Прежде чем закончить рассуждения о важности вербализации применительно к сознанию, я должен еще рассмотреть один вопрос, который вкратце уже затрагивался ранее, а именно — могут ли живые существа, отличные от нас, обладать сознанием? Мне кажется, что люди иногда используют неспособность животных говорить как аргумент, отрицающий саму возможность наличия у них достаточно развитого сознания и, как следствие, позволяющий априори отказывать им в самых элементарных «правах». Читатель может легко догадаться, что для меня подобные рассуждения являются неубедительными, поскольку для многих сложных разновидностей сознательного мышления (например, для математического) вербализация и вовсе не требуется.

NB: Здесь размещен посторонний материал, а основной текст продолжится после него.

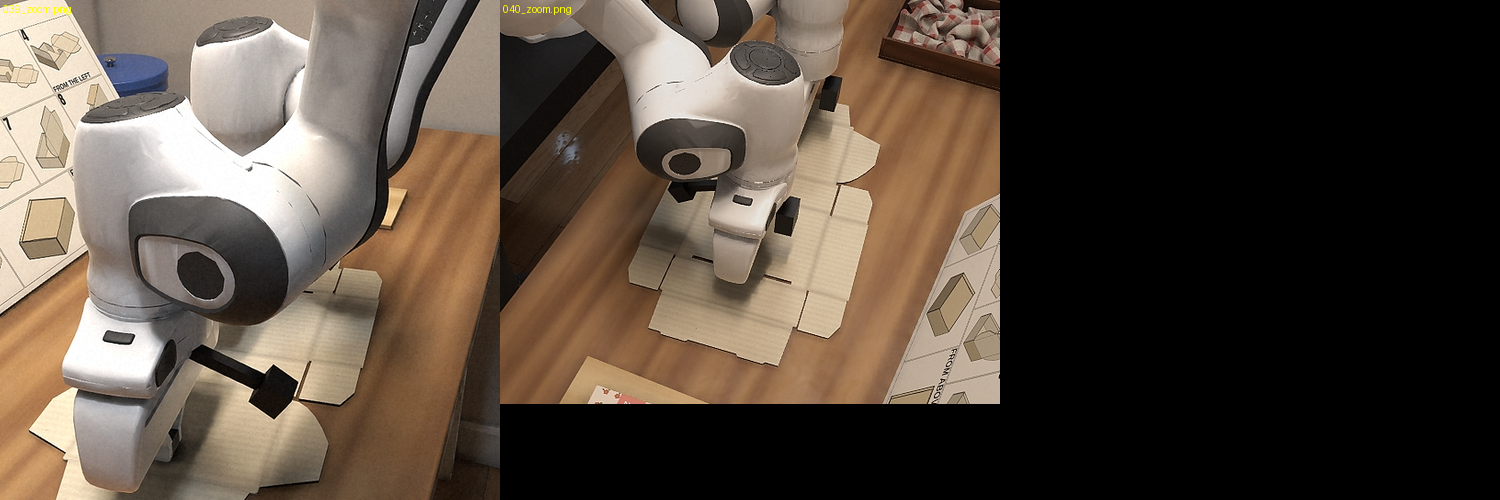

А некоторые по той же причине — т. е. из-за отсутствия речевых способностей — считают, например, что правая сторона мозга обладает сознанием «не более», чем шимпанзе (см. Леду [1985], с. 197–216).

Существуют значительные разногласия относительно способности горилл и шимпанзе выражать свои мысли при помощи языка знаков (а не обычной человеческой речи, которую они не могут воспроизводить из-за особенностей строения их голосовых связок; см. статьи Колина Блэйкмора и Сьюзан Гринфилд (Блэйкмор, Гринфилд [1987])). Хотя полемика еще продолжается, один факт уже не вызывает сомнений: эти человекообразные обезьяны могут общаться таким образом, по крайней мере, на некотором элементарном уровне. По моему глубокому убеждению, отказываться признать в этом общении «вербализацию» — это прямое проявление высокомерия со стороны тех, кто придерживается такой точки зрения. Видимо, закрывая обезьянам доступ в «клуб способных к вербализации», надеются автоматически исключить их и из «клуба обладающих сознанием»!

Оставляя пока в стороне вопрос о речи, обратимся к убедительным свидетельствам, которые указывают на способность шимпанзе к подлинному «вдохновению». Конрад Лоренц описывает шимпанзе в комнате, где к потолку был подвешен банан, до которого обезьяна не могла достать, а в одном из углов был поставлен ящик:

«Задача не давала ему покоя, и он возвращался к ней вновь и вновь. Затем внезапно — по-другому и не скажешь — его прежде унылая физиономия „озарилась‟. Взгляд шимпанзе перемещался с банана на пустое пространство под ним, оттуда на ящик, потом снова на место под бананом, и оттуда на банан. В следующий момент он издал крик радости и кувыркнулся в сторону ящика, явно пребывая в превосходнейшем настроении. Совершенно уверенный в успехе, он толкнул ящик под банан. Могу поспорить, что никто из видевших его в тот момент не усомнился бы в способности человекообразных обезьян к таким прозрениям, испытав которые, впору воскликнуть, Эврика!“».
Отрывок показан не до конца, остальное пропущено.